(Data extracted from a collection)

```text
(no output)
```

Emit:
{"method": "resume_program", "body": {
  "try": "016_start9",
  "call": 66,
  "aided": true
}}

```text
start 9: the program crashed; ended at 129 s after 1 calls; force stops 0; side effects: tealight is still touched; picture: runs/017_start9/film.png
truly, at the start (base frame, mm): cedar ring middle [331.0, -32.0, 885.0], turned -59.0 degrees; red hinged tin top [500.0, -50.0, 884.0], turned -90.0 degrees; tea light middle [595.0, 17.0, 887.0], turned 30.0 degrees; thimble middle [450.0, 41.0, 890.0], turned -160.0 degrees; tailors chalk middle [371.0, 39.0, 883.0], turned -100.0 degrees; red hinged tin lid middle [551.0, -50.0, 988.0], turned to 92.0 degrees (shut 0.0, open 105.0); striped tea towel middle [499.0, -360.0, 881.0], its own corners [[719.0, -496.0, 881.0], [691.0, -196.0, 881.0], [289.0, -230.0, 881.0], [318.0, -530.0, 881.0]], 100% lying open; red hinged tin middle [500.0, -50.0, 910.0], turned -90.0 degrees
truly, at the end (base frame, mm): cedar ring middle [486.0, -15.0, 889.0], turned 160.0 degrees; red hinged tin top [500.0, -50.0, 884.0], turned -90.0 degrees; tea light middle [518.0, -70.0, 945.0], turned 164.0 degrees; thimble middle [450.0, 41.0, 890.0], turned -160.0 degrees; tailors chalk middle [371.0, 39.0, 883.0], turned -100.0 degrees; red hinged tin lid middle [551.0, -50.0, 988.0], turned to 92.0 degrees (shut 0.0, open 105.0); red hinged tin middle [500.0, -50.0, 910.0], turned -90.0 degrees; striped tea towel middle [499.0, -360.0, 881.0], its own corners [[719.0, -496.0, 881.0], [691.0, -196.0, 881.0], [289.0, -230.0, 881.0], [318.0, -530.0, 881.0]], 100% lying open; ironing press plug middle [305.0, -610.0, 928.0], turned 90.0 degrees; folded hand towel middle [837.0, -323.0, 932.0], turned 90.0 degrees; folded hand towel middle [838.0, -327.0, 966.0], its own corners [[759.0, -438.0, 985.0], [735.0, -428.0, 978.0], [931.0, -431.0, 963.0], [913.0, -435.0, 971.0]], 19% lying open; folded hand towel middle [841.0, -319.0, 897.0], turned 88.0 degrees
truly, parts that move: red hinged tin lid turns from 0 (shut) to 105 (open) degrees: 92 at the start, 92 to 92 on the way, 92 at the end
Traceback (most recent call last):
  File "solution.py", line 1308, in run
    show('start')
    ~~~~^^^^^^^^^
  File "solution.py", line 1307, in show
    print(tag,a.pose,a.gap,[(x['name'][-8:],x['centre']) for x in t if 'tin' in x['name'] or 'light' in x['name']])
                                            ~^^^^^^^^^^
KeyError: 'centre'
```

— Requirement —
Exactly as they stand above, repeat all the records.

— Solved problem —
```text
(no output)
```

Emit:
{"method": "resume_program", "body": {
  "try": "016_start9",
  "call": 66,
  "aided": true
}}

```text
start 9: the program crashed; ended at 129 s after 1 calls; force stops 0; side effects: tealight is still touched; picture: runs/017_start9/film.png
truly, at the start (base frame, mm): cedar ring middle [331.0, -32.0, 885.0], turned -59.0 degrees; red hinged tin top [500.0, -50.0, 884.0], turned -90.0 degrees; tea light middle [595.0, 17.0, 887.0], turned 30.0 degrees; thimble middle [450.0, 41.0, 890.0], turned -160.0 degrees; tailors chalk middle [371.0, 39.0, 883.0], turned -100.0 degrees; red hinged tin lid middle [551.0, -50.0, 988.0], turned to 92.0 degrees (shut 0.0, open 105.0); striped tea towel middle [499.0, -360.0, 881.0], its own corners [[719.0, -496.0, 881.0], [691.0, -196.0, 881.0], [289.0, -230.0, 881.0], [318.0, -530.0, 881.0]], 100% lying open; red hinged tin middle [500.0, -50.0, 910.0], turned -90.0 degrees
truly, at the end (base frame, mm): cedar ring middle [486.0, -15.0, 889.0], turned 160.0 degrees; red hinged tin top [500.0, -50.0, 884.0], turned -90.0 degrees; tea light middle [518.0, -70.0, 945.0], turned 164.0 degrees; thimble middle [450.0, 41.0, 890.0], turned -160.0 degrees; tailors chalk middle [371.0, 39.0, 883.0], turned -100.0 degrees; red hinged tin lid middle [551.0, -50.0, 988.0], turned to 92.0 degrees (shut 0.0, open 105.0); red hinged tin middle [500.0, -50.0, 910.0], turned -90.0 degrees; striped tea towel middle [499.0, -360.0, 881.0], its own corners [[719.0, -496.0, 881.0], [691.0, -196.0, 881.0], [289.0, -230.0, 881.0], [318.0, -530.0, 881.0]], 100% lying open; ironing press plug middle [305.0, -610.0, 928.0], turned 90.0 degrees; folded hand towel middle [837.0, -323.0, 932.0], turned 90.0 degrees; folded hand towel middle [838.0, -327.0, 966.0], its own corners [[759.0, -438.0, 985.0], [735.0, -428.0, 978.0], [931.0, -431.0, 963.0], [913.0, -435.0, 971.0]], 19% lying open; folded hand towel middle [841.0, -319.0, 897.0], turned 88.0 degrees
truly, parts that move: red hinged tin lid turns from 0 (shut) to 105 (open) degrees: 92 at the start, 92 to 92 on the way, 92 at the end
Traceback (most recent call last):
  File "solution.py", line 1308, in run
    show('start')
    ~~~~^^^^^^^^^
  File "solution.py", line 1307, in show
    print(tag,a.pose,a.gap,[(x['name'][-8:],x['centre']) for x in t if 'tin' in x['name'] or 'light' in x['name']])
                                            ~^^^^^^^^^^
KeyError: 'centre'
```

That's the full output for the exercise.